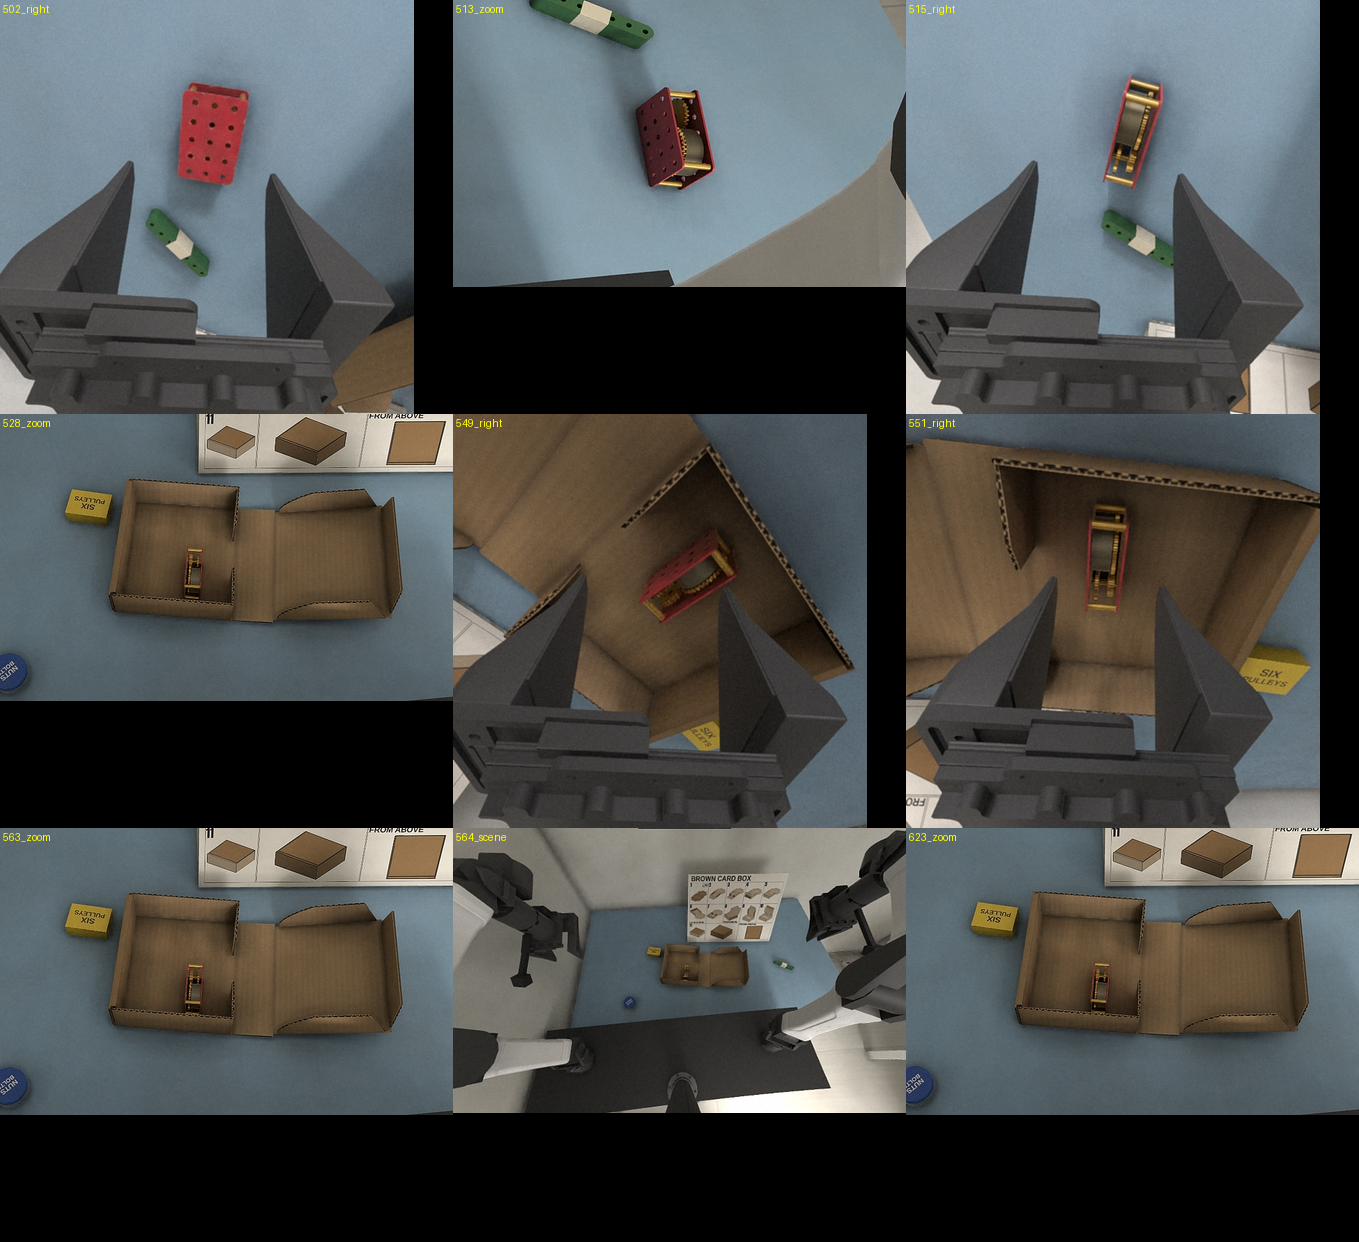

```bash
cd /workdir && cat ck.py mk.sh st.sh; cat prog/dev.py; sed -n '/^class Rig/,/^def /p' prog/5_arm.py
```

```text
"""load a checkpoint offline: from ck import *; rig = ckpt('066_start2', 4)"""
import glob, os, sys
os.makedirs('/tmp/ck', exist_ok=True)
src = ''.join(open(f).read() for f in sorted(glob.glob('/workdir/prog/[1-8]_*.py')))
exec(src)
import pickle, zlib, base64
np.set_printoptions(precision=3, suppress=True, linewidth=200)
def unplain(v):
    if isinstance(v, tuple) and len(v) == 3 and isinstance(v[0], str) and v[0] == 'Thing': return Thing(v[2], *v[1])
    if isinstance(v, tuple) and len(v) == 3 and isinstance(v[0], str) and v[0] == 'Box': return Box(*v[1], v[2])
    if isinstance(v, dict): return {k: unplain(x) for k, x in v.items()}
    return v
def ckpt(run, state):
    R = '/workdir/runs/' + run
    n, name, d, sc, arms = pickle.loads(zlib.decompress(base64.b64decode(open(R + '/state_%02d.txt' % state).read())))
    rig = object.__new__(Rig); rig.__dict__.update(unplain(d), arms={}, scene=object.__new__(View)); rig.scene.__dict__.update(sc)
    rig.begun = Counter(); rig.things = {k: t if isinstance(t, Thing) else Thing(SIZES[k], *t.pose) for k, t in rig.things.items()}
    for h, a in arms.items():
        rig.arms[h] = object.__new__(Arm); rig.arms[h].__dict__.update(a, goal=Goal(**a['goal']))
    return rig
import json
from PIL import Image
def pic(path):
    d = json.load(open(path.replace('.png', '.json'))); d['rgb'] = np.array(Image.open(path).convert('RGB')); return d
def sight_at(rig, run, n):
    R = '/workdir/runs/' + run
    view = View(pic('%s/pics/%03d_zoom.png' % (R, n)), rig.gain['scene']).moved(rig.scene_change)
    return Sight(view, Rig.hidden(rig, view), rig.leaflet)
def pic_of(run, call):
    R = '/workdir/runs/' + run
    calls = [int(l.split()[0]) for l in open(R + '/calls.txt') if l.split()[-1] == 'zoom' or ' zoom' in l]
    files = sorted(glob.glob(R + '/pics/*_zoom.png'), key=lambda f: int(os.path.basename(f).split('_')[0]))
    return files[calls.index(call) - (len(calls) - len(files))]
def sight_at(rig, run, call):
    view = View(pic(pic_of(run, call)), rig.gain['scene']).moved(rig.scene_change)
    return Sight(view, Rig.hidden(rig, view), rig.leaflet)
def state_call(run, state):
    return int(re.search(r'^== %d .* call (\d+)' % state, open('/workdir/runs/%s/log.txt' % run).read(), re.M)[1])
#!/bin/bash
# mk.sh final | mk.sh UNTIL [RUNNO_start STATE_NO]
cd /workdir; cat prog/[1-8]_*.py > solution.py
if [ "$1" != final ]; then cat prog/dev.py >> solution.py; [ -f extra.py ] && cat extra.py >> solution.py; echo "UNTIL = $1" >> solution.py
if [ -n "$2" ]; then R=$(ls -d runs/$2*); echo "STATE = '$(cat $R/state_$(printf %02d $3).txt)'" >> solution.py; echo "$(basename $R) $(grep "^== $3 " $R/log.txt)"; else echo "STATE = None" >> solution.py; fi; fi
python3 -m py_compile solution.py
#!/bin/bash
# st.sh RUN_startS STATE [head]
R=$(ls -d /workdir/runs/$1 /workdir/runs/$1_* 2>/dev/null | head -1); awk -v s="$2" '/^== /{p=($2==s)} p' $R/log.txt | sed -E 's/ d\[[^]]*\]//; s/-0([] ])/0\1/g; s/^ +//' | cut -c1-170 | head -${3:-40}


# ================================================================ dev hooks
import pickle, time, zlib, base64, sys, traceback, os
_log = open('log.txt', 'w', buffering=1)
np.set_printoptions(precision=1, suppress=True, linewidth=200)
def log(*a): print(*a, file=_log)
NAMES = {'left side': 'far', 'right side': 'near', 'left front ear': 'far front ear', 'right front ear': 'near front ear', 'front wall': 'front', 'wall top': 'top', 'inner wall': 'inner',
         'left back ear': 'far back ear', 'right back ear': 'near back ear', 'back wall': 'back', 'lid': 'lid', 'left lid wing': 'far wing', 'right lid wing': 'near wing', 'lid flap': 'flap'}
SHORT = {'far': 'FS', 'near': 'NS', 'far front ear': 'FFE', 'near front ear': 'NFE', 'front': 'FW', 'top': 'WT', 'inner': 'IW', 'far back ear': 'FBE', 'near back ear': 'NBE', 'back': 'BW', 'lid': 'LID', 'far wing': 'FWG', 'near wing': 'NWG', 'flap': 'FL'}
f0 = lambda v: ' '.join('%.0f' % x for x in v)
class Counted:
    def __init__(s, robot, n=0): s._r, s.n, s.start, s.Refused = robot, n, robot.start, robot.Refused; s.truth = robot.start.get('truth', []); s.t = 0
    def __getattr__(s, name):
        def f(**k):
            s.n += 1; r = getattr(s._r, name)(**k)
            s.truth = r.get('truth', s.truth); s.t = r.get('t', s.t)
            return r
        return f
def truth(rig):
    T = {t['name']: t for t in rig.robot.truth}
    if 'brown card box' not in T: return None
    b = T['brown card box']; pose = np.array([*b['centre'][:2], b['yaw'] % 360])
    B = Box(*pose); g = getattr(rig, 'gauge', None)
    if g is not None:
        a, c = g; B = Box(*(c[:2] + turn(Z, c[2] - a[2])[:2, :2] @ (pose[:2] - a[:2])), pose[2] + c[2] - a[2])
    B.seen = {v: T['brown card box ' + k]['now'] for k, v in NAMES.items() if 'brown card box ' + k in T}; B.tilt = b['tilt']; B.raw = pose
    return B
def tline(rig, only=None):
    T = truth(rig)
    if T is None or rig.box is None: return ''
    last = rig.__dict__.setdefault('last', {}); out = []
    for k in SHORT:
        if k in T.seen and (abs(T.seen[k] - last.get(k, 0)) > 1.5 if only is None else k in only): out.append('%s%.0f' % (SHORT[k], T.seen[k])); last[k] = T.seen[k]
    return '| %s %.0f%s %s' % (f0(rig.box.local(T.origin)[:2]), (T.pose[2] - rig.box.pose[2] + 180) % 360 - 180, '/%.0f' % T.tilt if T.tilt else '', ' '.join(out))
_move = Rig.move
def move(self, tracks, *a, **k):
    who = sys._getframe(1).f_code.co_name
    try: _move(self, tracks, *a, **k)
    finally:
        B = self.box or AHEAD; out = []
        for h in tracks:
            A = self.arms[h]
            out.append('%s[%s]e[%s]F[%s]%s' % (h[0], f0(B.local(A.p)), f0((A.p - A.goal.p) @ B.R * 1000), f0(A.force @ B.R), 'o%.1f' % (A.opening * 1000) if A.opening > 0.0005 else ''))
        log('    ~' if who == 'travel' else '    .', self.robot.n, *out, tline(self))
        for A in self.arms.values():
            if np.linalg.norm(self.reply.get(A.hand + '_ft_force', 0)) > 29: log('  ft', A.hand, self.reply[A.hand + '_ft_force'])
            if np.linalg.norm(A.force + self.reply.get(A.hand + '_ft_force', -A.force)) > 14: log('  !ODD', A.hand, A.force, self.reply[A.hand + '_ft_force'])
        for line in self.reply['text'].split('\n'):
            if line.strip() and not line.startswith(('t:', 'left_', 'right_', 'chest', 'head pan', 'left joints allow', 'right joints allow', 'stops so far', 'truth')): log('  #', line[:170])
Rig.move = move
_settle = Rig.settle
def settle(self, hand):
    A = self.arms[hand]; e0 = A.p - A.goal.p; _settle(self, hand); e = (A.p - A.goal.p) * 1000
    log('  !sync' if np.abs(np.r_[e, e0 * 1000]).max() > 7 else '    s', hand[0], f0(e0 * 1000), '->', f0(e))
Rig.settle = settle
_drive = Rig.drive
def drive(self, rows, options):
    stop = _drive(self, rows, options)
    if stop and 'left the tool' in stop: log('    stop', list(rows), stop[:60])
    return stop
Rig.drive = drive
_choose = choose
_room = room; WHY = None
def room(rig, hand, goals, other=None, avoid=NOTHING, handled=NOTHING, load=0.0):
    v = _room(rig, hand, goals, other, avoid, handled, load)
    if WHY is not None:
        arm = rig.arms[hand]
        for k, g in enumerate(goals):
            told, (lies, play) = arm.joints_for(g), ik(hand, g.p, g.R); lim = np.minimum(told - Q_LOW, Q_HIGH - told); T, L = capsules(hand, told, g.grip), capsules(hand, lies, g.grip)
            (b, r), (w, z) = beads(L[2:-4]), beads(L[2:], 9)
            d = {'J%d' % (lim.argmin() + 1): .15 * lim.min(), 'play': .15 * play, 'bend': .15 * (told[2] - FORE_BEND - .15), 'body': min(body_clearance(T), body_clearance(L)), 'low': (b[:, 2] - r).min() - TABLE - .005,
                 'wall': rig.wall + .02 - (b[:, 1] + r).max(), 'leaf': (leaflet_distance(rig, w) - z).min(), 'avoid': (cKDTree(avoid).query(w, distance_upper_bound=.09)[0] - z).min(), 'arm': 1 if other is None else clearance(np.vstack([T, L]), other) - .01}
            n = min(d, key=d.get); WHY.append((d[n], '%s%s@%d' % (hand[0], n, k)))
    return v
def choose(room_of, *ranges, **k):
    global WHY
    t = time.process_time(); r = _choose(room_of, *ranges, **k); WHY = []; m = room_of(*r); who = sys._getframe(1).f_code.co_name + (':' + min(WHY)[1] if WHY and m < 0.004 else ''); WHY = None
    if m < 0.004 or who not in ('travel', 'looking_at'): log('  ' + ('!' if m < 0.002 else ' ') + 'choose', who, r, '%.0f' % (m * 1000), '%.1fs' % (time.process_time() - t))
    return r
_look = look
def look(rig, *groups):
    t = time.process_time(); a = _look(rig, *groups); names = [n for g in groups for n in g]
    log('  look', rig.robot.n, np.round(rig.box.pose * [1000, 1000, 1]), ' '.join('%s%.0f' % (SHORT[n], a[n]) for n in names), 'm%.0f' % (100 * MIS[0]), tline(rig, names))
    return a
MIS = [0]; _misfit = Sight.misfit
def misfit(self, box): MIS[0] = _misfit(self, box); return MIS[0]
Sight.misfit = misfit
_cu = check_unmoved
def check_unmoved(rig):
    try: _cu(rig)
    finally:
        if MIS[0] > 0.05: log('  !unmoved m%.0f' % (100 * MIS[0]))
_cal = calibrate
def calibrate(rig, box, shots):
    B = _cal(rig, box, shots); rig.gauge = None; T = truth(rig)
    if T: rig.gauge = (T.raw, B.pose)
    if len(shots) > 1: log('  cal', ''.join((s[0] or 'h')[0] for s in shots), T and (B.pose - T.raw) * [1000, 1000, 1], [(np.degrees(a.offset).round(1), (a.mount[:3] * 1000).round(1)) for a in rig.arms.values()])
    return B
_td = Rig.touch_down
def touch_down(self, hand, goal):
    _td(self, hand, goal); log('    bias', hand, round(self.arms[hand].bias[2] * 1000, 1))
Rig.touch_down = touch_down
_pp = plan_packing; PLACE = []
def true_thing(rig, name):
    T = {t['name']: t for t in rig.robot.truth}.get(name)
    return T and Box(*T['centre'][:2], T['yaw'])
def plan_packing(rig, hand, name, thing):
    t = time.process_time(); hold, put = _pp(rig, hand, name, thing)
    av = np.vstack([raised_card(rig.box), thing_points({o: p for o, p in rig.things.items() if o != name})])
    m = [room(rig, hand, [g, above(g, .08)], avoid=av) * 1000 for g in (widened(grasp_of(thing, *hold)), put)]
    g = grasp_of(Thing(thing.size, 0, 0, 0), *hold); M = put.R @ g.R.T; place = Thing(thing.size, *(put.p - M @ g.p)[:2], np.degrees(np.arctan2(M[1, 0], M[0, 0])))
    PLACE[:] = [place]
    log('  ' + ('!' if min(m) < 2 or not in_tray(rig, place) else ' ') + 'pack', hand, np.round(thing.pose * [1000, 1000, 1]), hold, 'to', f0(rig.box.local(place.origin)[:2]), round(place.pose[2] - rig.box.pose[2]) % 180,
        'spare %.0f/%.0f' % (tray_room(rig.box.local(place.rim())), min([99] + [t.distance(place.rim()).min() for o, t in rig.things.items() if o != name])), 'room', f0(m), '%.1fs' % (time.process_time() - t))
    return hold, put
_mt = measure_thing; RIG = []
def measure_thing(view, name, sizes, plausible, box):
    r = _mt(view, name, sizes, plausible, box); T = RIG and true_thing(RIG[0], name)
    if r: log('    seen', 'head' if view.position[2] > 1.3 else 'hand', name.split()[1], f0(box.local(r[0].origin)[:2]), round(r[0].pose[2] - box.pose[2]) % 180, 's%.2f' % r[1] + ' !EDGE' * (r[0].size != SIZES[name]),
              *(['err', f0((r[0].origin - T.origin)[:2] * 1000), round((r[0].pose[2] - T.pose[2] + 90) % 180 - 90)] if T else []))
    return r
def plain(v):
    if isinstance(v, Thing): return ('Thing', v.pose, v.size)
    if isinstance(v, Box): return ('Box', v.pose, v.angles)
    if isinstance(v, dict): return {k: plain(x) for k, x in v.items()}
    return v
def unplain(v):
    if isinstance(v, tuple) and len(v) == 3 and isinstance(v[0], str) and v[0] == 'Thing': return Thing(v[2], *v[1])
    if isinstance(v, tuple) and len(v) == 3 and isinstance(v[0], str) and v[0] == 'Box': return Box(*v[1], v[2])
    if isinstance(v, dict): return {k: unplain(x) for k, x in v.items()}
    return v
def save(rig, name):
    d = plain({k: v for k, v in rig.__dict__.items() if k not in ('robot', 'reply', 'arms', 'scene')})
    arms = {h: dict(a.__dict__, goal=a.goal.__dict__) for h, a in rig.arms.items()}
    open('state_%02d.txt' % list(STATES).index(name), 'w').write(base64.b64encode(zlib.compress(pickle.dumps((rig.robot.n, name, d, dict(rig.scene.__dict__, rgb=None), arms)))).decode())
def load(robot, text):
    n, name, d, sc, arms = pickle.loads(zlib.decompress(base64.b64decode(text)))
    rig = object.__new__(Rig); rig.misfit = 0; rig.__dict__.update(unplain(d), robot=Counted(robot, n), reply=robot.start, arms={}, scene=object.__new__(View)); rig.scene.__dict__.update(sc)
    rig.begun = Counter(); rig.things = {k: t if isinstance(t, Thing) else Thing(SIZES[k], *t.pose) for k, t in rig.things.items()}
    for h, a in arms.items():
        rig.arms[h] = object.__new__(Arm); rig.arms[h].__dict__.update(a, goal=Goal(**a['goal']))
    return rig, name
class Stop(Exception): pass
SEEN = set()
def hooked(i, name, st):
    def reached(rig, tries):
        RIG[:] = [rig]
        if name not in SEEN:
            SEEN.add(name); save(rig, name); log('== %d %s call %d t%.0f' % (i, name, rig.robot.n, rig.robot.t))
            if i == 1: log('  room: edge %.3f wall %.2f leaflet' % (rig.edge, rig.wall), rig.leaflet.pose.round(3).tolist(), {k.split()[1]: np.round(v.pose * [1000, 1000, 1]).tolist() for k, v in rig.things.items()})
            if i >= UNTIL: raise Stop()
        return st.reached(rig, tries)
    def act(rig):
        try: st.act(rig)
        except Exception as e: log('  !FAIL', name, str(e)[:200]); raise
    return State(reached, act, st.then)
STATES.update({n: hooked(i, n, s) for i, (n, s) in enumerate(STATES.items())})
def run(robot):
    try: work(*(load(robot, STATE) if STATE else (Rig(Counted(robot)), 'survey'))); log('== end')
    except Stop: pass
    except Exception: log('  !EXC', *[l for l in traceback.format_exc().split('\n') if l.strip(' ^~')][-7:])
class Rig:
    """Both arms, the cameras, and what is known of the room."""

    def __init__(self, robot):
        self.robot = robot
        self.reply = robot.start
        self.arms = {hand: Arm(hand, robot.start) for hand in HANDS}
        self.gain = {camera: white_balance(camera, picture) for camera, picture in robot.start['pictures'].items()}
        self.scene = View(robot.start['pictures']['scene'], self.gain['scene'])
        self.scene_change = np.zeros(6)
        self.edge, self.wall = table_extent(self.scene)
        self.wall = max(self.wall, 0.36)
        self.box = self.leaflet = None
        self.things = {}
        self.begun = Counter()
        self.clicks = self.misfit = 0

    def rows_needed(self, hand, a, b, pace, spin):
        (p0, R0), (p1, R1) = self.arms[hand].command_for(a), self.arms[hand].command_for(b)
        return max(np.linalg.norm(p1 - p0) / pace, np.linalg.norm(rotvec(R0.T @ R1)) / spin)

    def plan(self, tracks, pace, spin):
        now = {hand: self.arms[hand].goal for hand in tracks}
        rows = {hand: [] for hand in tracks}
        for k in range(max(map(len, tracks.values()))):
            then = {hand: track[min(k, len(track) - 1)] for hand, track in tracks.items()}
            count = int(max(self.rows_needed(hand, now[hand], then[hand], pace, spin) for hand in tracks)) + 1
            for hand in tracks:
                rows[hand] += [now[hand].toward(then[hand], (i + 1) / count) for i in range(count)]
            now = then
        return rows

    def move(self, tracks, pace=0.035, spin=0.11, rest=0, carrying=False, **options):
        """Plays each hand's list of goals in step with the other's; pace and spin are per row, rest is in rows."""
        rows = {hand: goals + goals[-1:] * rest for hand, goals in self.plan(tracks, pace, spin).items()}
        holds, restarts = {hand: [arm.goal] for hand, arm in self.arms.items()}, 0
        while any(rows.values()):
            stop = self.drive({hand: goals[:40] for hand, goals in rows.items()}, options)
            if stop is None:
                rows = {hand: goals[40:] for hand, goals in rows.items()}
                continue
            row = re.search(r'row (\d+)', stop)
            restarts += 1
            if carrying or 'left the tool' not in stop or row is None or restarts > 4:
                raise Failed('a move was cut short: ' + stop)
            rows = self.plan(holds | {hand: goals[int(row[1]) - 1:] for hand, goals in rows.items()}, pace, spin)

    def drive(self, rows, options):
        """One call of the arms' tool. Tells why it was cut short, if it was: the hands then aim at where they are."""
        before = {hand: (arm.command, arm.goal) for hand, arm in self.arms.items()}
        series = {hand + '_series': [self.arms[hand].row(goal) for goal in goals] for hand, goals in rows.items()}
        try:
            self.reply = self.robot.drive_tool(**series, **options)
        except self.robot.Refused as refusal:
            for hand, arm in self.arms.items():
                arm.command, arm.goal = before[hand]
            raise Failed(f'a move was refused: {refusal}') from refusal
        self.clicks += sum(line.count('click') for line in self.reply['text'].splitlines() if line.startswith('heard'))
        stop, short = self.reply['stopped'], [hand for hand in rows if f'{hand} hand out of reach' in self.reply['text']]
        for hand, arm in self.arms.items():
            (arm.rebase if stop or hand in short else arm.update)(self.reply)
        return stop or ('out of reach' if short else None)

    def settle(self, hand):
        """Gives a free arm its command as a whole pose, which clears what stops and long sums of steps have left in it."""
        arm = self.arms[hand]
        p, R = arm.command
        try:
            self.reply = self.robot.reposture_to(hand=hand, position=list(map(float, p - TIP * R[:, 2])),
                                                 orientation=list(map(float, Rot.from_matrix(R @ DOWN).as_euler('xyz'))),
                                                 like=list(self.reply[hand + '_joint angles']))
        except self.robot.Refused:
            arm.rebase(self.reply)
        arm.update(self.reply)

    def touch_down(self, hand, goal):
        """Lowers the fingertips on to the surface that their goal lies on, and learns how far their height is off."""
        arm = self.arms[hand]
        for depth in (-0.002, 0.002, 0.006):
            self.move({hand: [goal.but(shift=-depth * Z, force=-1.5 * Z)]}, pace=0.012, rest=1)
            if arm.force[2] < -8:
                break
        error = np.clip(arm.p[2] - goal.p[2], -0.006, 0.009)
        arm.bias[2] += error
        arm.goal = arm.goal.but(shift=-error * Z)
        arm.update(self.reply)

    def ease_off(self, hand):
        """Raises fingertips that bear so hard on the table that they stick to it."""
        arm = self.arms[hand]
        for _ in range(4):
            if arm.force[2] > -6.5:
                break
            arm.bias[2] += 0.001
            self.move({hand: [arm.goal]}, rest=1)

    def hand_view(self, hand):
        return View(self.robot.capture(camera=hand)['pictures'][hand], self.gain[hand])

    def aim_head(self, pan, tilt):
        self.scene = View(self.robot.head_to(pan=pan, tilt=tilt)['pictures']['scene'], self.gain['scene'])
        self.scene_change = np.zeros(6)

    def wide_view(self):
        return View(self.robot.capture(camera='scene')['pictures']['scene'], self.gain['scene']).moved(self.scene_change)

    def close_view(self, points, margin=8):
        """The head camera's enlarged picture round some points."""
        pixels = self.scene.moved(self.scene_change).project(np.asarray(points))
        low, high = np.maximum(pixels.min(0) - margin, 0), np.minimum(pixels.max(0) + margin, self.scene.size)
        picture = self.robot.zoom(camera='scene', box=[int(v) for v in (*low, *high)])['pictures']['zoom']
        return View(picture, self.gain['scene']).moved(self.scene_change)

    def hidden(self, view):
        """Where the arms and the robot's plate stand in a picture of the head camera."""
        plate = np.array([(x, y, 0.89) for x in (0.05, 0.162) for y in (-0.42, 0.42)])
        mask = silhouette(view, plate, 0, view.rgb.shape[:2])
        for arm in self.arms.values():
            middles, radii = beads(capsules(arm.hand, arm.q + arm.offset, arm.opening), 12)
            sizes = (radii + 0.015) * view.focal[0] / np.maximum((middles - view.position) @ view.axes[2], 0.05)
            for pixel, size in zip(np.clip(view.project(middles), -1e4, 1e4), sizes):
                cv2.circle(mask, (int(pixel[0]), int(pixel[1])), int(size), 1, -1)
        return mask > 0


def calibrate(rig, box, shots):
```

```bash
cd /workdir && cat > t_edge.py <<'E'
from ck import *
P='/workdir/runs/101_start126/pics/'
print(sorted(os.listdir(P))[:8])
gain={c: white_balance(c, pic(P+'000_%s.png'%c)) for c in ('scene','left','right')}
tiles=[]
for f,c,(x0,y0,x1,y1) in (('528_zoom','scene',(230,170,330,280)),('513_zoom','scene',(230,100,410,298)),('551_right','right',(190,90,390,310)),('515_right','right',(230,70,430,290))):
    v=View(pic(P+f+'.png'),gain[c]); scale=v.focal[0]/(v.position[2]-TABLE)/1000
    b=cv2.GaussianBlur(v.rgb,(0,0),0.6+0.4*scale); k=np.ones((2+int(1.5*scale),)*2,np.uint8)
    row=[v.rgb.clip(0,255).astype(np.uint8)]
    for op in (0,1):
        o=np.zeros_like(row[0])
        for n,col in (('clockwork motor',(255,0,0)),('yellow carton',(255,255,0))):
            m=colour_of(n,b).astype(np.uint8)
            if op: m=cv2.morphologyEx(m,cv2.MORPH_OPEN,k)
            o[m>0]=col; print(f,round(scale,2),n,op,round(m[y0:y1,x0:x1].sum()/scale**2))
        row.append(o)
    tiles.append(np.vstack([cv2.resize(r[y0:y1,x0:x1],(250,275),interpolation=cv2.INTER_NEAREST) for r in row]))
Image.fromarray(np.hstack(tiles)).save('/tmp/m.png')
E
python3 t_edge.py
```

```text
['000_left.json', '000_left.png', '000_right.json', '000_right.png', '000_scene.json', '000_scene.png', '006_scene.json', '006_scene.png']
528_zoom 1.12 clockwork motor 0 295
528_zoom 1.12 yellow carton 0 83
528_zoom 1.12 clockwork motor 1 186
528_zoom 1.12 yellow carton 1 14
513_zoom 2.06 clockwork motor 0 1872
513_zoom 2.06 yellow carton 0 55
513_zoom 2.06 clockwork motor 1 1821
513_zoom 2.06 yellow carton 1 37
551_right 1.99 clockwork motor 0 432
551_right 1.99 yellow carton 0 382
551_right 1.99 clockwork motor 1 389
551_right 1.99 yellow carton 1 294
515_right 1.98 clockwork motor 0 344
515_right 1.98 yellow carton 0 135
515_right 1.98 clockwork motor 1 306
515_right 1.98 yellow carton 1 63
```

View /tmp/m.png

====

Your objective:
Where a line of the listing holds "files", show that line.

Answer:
    files = sorted(glob.glob(R + '/pics/*_zoom.png'), key=lambda f: int(os.path.basename(f).split('_')[0]))
    return files[calls.index(call) - (len(calls) - len(files))]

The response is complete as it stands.